Modeling potential as fiber entropy and pressure as entropy

We first prove that topological fiber entropy potential in a relatively symbolic extension (topological joining with a subshift) of a topological dynamical system (which is a non-negative, non-decreasing, upper semicontinuous and subadditive potential $\mathfrak{H}$ ) yields topological pressure equal to the topological entropy of the extended system. The terms occurring on the other side of the variational principle for pressure are equal to the extension entropies of the invariant measures. Thus the variational principle for pressure reduces to the usual variational principle (for entropy) applied to the extended system.

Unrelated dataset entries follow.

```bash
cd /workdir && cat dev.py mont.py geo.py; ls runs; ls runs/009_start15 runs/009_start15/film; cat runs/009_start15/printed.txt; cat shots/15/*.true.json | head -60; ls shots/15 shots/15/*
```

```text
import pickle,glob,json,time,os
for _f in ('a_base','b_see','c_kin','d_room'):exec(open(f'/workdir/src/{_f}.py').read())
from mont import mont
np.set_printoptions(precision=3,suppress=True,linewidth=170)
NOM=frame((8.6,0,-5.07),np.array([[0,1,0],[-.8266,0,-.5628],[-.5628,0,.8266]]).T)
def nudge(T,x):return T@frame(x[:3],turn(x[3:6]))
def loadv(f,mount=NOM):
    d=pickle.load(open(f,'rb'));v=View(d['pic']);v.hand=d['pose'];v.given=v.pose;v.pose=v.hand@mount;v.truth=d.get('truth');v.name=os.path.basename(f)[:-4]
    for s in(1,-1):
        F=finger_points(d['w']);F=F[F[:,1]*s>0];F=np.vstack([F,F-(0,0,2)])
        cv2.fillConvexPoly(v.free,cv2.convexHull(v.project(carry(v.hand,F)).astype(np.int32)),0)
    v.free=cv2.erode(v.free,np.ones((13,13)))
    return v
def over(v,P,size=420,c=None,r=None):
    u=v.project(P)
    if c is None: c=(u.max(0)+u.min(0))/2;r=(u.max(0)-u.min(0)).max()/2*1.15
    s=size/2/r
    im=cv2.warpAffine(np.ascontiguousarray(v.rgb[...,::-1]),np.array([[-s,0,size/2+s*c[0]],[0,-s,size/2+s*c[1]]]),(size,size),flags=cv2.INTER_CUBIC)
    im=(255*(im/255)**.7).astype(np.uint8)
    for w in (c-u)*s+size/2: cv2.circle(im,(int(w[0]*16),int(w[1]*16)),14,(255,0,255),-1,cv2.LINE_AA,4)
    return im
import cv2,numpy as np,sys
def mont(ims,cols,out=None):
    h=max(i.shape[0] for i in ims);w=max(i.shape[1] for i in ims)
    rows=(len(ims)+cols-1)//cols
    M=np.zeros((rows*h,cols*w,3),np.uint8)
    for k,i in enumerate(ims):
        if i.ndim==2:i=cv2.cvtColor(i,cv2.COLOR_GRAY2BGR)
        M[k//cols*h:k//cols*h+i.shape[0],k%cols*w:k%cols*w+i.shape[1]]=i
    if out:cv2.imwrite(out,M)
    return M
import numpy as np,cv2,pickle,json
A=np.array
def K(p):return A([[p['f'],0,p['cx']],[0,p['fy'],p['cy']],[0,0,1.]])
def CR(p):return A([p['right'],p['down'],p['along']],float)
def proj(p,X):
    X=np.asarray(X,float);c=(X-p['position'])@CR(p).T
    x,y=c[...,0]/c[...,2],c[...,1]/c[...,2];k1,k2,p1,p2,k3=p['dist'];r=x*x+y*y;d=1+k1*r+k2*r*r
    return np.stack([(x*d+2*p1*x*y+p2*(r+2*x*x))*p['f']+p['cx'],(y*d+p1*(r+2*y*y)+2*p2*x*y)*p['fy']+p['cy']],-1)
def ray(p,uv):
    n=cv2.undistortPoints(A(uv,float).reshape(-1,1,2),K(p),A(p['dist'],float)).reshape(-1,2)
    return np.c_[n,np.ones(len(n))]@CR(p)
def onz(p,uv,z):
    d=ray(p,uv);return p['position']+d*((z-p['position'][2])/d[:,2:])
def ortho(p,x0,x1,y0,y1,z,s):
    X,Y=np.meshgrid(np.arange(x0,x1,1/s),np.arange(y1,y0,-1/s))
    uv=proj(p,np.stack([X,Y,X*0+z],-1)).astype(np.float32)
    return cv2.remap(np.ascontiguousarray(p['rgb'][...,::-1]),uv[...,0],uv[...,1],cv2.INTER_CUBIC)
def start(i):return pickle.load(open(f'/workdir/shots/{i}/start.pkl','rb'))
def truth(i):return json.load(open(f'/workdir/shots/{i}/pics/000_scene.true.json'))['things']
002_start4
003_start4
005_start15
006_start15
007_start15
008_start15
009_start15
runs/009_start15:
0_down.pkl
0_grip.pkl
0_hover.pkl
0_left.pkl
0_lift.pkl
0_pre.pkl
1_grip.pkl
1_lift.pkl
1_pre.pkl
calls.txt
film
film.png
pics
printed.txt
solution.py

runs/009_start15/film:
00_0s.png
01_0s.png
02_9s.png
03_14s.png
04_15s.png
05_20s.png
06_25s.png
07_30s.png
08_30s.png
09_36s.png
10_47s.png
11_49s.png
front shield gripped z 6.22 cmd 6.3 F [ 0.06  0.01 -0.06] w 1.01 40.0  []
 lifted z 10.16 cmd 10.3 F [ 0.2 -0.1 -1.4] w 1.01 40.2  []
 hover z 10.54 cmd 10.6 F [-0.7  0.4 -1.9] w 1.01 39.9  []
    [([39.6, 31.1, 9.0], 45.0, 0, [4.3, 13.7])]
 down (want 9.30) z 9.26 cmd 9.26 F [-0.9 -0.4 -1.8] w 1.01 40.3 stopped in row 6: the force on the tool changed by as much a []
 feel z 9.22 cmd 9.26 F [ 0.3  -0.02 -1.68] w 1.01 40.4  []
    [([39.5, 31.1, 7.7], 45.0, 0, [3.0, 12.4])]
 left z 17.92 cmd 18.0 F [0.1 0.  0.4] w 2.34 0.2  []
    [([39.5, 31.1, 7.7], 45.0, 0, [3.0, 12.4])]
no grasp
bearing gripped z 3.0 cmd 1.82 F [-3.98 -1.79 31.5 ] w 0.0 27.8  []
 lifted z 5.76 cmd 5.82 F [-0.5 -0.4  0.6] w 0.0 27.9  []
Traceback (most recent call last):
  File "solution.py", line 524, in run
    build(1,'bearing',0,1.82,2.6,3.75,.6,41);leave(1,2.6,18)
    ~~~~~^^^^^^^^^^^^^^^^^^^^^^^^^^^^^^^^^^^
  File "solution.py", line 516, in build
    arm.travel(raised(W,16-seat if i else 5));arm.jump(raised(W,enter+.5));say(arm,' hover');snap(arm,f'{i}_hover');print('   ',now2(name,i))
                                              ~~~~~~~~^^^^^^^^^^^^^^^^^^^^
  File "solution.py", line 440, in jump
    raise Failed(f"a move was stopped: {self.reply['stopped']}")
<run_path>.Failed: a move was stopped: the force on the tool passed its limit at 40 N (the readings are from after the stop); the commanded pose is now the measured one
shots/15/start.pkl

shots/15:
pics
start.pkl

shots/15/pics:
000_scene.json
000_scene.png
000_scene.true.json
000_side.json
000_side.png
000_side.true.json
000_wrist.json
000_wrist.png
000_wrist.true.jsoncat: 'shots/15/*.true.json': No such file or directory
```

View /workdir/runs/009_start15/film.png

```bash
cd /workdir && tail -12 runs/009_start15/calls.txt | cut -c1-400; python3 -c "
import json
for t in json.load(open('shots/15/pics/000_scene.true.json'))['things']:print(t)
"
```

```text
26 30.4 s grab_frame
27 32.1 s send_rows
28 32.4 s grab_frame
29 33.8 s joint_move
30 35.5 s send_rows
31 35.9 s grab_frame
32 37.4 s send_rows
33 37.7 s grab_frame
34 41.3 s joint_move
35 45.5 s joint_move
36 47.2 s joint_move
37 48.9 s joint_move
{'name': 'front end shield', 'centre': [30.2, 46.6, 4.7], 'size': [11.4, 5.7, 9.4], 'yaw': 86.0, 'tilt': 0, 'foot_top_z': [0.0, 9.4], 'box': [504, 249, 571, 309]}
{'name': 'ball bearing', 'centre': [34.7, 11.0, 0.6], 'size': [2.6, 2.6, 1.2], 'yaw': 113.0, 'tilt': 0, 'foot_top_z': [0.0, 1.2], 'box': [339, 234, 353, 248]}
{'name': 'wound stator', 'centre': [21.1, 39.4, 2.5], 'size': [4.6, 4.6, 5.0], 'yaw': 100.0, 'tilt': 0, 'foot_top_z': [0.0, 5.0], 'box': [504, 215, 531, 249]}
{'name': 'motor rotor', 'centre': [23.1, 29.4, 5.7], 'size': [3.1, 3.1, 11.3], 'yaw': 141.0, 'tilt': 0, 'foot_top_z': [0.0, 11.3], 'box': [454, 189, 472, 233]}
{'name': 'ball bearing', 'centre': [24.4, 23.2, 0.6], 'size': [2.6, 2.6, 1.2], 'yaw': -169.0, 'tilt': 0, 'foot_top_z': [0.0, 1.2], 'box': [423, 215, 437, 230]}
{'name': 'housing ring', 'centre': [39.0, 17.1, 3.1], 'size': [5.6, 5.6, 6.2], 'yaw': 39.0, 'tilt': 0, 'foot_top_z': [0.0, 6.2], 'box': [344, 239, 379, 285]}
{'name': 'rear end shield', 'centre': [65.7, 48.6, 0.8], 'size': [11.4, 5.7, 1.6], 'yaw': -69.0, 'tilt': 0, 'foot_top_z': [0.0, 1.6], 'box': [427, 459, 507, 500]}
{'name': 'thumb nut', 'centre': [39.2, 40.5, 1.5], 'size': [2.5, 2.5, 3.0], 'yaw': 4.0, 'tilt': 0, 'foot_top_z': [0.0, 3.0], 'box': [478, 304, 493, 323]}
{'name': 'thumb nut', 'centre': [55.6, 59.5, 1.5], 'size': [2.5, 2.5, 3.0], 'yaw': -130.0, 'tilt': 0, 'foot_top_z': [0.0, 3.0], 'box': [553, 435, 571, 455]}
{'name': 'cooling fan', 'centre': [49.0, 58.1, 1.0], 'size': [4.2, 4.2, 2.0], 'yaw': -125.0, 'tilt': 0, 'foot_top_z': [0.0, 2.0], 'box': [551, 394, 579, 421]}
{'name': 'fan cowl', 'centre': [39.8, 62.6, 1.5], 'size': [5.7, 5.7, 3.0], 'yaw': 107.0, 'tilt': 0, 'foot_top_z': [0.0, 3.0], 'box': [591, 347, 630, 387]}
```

Next we prove our main theorem saying that every non-negative, upper semicontinuous and subadditive potential $\mathfrak{F}$ (we drop the monotonicity assumption) is ‘nearly equal’ to the fiber entropy potential H in some relatively symbolic extension of the system, in the sense that all terms occurring in the variational principle for pressure are the same for both potentials. This gives a new interpretation of all such potentials $\mathfrak{F}$ as a kind of additional information function enhancing the natural information arising from the dynamical system, and provides a new proof of the variational principle for pressure. At the end of the paper we provide examples showing that both assumptions, continuity and additivity, under which so-called lower pressure (defined with the help of spanning sets) equals the pressure, are essential, already in the class of non-negative, upper semicontinuous, subadditive potentials.